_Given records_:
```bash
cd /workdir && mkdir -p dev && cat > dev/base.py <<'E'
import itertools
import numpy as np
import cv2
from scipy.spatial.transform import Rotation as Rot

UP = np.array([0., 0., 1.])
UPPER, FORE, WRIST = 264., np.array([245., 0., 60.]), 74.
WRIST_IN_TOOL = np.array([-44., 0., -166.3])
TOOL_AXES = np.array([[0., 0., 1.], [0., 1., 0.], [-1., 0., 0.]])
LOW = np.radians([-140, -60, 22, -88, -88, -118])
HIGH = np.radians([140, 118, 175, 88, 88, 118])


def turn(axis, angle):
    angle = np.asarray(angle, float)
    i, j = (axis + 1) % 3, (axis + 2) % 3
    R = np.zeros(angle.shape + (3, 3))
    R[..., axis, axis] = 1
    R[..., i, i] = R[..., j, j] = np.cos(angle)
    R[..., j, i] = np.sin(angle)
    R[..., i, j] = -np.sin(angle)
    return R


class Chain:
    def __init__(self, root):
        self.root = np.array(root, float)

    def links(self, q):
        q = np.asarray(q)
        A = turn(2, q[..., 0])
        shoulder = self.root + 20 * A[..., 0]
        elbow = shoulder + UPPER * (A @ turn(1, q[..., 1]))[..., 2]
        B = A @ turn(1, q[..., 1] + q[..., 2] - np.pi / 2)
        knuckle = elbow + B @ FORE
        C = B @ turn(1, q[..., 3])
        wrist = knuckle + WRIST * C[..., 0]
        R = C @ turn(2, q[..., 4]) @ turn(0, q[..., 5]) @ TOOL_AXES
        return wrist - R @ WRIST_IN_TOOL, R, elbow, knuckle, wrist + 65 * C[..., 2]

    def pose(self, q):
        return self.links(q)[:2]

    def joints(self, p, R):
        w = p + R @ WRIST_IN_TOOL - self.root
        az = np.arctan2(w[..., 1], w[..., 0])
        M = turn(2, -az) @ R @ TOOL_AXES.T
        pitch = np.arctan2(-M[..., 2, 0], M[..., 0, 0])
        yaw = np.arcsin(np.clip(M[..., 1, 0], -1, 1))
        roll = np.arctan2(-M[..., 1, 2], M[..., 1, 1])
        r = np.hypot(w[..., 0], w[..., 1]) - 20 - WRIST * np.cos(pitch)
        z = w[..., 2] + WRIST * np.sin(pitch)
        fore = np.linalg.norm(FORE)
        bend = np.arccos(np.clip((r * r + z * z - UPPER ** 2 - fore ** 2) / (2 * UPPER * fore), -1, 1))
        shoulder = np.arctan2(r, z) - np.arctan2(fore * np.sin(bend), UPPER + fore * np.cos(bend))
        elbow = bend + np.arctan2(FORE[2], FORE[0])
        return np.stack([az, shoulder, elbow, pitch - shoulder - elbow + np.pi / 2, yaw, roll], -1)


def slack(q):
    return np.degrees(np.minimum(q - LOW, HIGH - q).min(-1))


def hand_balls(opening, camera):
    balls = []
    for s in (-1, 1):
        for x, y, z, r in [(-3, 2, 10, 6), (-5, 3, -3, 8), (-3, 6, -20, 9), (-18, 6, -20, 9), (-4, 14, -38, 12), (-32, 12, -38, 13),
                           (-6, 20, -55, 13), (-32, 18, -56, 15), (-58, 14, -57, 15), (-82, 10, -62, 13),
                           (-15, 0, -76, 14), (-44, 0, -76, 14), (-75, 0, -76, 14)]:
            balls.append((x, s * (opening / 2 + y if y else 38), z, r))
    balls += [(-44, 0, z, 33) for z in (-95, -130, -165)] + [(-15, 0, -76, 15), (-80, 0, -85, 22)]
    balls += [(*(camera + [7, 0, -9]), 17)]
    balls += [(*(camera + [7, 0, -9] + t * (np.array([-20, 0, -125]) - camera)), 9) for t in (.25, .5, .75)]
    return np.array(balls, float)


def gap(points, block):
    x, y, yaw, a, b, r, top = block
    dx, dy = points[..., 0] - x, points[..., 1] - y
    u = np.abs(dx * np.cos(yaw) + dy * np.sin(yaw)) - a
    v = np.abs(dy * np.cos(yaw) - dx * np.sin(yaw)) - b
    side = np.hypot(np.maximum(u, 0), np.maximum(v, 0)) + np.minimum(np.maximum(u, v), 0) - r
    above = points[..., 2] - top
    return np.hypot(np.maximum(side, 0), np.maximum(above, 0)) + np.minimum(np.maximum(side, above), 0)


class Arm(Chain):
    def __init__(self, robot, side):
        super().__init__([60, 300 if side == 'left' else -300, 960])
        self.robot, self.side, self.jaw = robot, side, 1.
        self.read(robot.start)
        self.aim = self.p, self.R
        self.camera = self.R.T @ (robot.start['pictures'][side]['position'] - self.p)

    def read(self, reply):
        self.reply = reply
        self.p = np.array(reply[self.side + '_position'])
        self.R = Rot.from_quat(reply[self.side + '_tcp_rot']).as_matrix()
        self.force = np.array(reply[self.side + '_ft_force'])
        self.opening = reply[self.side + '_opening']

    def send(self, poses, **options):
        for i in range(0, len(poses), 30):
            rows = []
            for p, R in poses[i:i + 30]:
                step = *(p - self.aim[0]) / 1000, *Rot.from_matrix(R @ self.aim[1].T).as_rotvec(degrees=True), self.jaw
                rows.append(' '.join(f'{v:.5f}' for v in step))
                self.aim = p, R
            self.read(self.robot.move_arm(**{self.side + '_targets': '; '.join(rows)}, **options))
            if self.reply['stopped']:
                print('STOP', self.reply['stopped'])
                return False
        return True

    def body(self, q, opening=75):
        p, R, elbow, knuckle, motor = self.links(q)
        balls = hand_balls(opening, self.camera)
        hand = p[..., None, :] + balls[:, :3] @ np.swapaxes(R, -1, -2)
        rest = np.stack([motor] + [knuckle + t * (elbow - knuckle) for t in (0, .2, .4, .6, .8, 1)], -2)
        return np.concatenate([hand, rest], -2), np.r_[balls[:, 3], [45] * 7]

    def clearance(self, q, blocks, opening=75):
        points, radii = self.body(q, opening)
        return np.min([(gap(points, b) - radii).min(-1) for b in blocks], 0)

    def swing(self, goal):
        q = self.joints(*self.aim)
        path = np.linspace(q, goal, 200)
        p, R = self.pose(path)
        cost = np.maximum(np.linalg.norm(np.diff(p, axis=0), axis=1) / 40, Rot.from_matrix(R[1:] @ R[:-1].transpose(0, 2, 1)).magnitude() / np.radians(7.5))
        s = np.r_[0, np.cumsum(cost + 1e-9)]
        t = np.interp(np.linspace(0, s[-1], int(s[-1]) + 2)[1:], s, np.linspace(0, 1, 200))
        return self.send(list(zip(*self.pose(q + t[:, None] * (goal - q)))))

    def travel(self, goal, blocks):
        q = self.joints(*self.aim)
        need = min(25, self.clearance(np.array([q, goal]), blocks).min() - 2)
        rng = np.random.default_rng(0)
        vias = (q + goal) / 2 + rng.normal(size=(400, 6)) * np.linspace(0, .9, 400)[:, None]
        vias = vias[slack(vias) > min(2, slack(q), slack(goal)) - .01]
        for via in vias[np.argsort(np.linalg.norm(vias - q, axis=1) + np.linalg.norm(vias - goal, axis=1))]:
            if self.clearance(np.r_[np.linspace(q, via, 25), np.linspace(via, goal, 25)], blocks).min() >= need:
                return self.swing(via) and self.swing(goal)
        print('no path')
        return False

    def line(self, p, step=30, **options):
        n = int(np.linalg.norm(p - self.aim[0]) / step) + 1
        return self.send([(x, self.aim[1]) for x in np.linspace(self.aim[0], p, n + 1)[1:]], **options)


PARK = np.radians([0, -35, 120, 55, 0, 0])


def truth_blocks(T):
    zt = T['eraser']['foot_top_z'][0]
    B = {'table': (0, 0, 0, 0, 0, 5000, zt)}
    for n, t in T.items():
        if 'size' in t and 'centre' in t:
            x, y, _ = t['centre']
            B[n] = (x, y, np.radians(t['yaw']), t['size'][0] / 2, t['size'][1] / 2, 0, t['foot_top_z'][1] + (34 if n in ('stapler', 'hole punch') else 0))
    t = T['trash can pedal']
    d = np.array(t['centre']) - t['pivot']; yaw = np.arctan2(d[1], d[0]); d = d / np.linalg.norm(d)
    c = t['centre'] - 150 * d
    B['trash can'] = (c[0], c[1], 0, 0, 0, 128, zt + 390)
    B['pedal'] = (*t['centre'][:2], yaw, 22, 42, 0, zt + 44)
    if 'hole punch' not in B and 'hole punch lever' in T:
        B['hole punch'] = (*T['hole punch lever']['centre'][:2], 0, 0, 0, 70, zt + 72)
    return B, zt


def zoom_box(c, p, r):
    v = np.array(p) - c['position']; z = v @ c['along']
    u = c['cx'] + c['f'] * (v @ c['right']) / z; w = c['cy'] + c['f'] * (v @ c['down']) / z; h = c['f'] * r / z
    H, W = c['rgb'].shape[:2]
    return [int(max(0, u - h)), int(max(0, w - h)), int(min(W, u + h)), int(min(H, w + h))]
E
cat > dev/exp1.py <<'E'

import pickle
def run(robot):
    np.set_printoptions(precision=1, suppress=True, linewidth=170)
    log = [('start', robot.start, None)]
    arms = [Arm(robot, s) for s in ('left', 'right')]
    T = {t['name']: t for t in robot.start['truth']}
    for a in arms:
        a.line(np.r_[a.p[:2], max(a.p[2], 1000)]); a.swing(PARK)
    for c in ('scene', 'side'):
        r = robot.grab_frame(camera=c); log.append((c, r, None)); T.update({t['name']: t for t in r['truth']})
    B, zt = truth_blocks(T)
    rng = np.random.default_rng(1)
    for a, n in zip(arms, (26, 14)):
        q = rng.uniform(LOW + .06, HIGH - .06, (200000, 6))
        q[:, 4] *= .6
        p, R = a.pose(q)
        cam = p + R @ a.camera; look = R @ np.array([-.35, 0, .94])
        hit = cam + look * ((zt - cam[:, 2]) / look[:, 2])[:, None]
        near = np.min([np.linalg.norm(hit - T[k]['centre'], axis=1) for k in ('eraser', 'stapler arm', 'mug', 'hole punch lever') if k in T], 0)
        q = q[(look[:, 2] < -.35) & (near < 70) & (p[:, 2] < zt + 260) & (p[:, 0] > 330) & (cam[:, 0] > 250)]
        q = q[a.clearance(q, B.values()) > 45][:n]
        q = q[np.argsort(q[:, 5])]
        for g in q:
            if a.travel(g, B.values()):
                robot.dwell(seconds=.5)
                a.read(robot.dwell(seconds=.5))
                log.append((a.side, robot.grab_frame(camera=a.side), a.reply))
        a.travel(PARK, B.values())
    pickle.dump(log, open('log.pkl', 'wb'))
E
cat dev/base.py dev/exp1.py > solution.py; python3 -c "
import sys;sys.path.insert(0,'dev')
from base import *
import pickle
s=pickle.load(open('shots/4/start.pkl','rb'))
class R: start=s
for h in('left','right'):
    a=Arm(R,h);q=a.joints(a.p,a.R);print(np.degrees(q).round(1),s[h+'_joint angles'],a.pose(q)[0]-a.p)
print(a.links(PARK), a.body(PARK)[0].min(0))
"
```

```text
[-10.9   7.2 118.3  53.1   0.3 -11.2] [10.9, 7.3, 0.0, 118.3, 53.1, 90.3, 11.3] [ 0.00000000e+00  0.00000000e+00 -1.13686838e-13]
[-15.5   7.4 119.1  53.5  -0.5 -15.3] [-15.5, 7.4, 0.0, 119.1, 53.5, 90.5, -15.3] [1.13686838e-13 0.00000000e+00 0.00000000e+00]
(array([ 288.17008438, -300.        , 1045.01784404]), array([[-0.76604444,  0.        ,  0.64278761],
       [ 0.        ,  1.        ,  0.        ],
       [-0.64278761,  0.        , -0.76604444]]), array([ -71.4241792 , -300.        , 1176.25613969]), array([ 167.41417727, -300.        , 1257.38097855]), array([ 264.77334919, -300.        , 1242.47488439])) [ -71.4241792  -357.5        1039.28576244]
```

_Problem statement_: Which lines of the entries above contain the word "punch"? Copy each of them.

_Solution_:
            B[n] = (x, y, np.radians(t['yaw']), t['size'][0] / 2, t['size'][1] / 2, 0, t['foot_top_z'][1] + (34 if n in ('stapler', 'hole punch') else 0))
    if 'hole punch' not in B and 'hole punch lever' in T:
        B['hole punch'] = (*T['hole punch lever']['centre'][:2], 0, 0, 0, 70, zt + 72)
        near = np.min([np.linalg.norm(hit - T[k]['centre'], axis=1) for k in ('eraser', 'stapler arm', 'mug', 'hole punch lever') if k in T], 0)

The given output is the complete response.